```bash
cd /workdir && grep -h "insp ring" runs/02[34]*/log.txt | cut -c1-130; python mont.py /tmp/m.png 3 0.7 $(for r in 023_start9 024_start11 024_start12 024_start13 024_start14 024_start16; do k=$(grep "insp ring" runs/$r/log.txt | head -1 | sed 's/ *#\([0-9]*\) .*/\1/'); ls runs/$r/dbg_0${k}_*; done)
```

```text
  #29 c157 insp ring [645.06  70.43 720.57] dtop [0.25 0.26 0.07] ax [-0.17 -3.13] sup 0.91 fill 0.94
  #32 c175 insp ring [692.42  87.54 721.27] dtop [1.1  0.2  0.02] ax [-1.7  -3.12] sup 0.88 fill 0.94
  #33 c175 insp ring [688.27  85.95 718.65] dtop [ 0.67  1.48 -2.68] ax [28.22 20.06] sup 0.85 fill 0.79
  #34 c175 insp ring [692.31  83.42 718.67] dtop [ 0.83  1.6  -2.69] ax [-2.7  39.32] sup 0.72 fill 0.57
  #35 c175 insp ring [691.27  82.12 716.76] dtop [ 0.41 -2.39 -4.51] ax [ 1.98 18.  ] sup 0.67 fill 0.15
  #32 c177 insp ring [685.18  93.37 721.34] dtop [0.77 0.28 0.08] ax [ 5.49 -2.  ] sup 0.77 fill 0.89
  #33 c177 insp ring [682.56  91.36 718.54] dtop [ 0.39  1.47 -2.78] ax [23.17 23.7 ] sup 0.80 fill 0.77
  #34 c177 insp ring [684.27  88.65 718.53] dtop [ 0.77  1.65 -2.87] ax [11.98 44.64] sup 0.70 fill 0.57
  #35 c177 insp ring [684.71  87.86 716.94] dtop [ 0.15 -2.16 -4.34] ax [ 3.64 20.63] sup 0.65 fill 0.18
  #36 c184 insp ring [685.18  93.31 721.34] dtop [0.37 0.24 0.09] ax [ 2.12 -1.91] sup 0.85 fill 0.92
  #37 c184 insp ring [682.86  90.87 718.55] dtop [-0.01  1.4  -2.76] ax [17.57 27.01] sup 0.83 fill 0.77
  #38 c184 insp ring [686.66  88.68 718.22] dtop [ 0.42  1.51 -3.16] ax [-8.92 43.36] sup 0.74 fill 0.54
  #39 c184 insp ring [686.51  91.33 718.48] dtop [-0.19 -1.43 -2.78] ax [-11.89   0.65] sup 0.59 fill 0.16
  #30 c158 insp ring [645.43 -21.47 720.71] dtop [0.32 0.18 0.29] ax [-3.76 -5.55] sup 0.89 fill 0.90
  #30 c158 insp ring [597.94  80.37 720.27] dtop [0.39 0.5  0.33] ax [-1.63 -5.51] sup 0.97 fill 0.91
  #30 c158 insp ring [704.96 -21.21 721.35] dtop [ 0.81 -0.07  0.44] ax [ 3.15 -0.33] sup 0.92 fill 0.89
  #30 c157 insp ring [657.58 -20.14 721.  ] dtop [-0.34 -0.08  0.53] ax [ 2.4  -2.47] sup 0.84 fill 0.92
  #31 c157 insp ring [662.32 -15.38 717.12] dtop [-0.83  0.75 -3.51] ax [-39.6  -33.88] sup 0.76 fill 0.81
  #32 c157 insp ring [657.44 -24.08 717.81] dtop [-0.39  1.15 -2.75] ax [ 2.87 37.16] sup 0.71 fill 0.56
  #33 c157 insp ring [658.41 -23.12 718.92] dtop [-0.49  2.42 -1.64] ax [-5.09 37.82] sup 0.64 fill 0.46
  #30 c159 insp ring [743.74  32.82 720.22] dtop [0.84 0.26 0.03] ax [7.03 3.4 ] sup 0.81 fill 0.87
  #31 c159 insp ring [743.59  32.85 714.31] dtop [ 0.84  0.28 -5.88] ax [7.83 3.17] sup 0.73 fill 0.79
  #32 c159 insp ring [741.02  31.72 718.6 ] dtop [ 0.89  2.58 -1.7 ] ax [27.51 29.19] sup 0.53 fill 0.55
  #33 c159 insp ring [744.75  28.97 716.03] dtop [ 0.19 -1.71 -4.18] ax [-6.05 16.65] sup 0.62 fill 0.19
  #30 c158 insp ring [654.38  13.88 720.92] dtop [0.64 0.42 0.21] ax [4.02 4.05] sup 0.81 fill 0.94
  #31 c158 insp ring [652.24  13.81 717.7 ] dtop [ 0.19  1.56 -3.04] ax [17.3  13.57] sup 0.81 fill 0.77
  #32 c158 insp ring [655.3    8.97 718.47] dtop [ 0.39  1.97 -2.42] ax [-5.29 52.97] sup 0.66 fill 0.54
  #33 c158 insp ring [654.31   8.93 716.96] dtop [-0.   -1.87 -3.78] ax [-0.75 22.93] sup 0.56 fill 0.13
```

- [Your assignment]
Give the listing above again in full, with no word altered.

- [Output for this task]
```bash
cd /workdir && grep -h "insp ring" runs/02[34]*/log.txt | cut -c1-130; python mont.py /tmp/m.png 3 0.7 $(for r in 023_start9 024_start11 024_start12 024_start13 024_start14 024_start16; do k=$(grep "insp ring" runs/$r/log.txt | head -1 | sed 's/ *#\([0-9]*\) .*/\1/'); ls runs/$r/dbg_0${k}_*; done)
```

```text
  #29 c157 insp ring [645.06  70.43 720.57] dtop [0.25 0.26 0.07] ax [-0.17 -3.13] sup 0.91 fill 0.94
  #32 c175 insp ring [692.42  87.54 721.27] dtop [1.1  0.2  0.02] ax [-1.7  -3.12] sup 0.88 fill 0.94
  #33 c175 insp ring [688.27  85.95 718.65] dtop [ 0.67  1.48 -2.68] ax [28.22 20.06] sup 0.85 fill 0.79
  #34 c175 insp ring [692.31  83.42 718.67] dtop [ 0.83  1.6  -2.69] ax [-2.7  39.32] sup 0.72 fill 0.57
  #35 c175 insp ring [691.27  82.12 716.76] dtop [ 0.41 -2.39 -4.51] ax [ 1.98 18.  ] sup 0.67 fill 0.15
  #32 c177 insp ring [685.18  93.37 721.34] dtop [0.77 0.28 0.08] ax [ 5.49 -2.  ] sup 0.77 fill 0.89
  #33 c177 insp ring [682.56  91.36 718.54] dtop [ 0.39  1.47 -2.78] ax [23.17 23.7 ] sup 0.80 fill 0.77
  #34 c177 insp ring [684.27  88.65 718.53] dtop [ 0.77  1.65 -2.87] ax [11.98 44.64] sup 0.70 fill 0.57
  #35 c177 insp ring [684.71  87.86 716.94] dtop [ 0.15 -2.16 -4.34] ax [ 3.64 20.63] sup 0.65 fill 0.18
  #36 c184 insp ring [685.18  93.31 721.34] dtop [0.37 0.24 0.09] ax [ 2.12 -1.91] sup 0.85 fill 0.92
  #37 c184 insp ring [682.86  90.87 718.55] dtop [-0.01  1.4  -2.76] ax [17.57 27.01] sup 0.83 fill 0.77
  #38 c184 insp ring [686.66  88.68 718.22] dtop [ 0.42  1.51 -3.16] ax [-8.92 43.36] sup 0.74 fill 0.54
  #39 c184 insp ring [686.51  91.33 718.48] dtop [-0.19 -1.43 -2.78] ax [-11.89   0.65] sup 0.59 fill 0.16
  #30 c158 insp ring [645.43 -21.47 720.71] dtop [0.32 0.18 0.29] ax [-3.76 -5.55] sup 0.89 fill 0.90
  #30 c158 insp ring [597.94  80.37 720.27] dtop [0.39 0.5  0.33] ax [-1.63 -5.51] sup 0.97 fill 0.91
  #30 c158 insp ring [704.96 -21.21 721.35] dtop [ 0.81 -0.07  0.44] ax [ 3.15 -0.33] sup 0.92 fill 0.89
  #30 c157 insp ring [657.58 -20.14 721.  ] dtop [-0.34 -0.08  0.53] ax [ 2.4  -2.47] sup 0.84 fill 0.92
  #31 c157 insp ring [662.32 -15.38 717.12] dtop [-0.83  0.75 -3.51] ax [-39.6  -33.88] sup 0.76 fill 0.81
  #32 c157 insp ring [657.44 -24.08 717.81] dtop [-0.39  1.15 -2.75] ax [ 2.87 37.16] sup 0.71 fill 0.56
  #33 c157 insp ring [658.41 -23.12 718.92] dtop [-0.49  2.42 -1.64] ax [-5.09 37.82] sup 0.64 fill 0.46
  #30 c159 insp ring [743.74  32.82 720.22] dtop [0.84 0.26 0.03] ax [7.03 3.4 ] sup 0.81 fill 0.87
  #31 c159 insp ring [743.59  32.85 714.31] dtop [ 0.84  0.28 -5.88] ax [7.83 3.17] sup 0.73 fill 0.79
  #32 c159 insp ring [741.02  31.72 718.6 ] dtop [ 0.89  2.58 -1.7 ] ax [27.51 29.19] sup 0.53 fill 0.55
  #33 c159 insp ring [744.75  28.97 716.03] dtop [ 0.19 -1.71 -4.18] ax [-6.05 16.65] sup 0.62 fill 0.19
  #30 c158 insp ring [654.38  13.88 720.92] dtop [0.64 0.42 0.21] ax [4.02 4.05] sup 0.81 fill 0.94
  #31 c158 insp ring [652.24  13.81 717.7 ] dtop [ 0.19  1.56 -3.04] ax [17.3  13.57] sup 0.81 fill 0.77
  #32 c158 insp ring [655.3    8.97 718.47] dtop [ 0.39  1.97 -2.42] ax [-5.29 52.97] sup 0.66 fill 0.54
  #33 c158 insp ring [654.31   8.93 716.96] dtop [-0.   -1.87 -3.78] ax [-0.75 22.93] sup 0.56 fill 0.13
```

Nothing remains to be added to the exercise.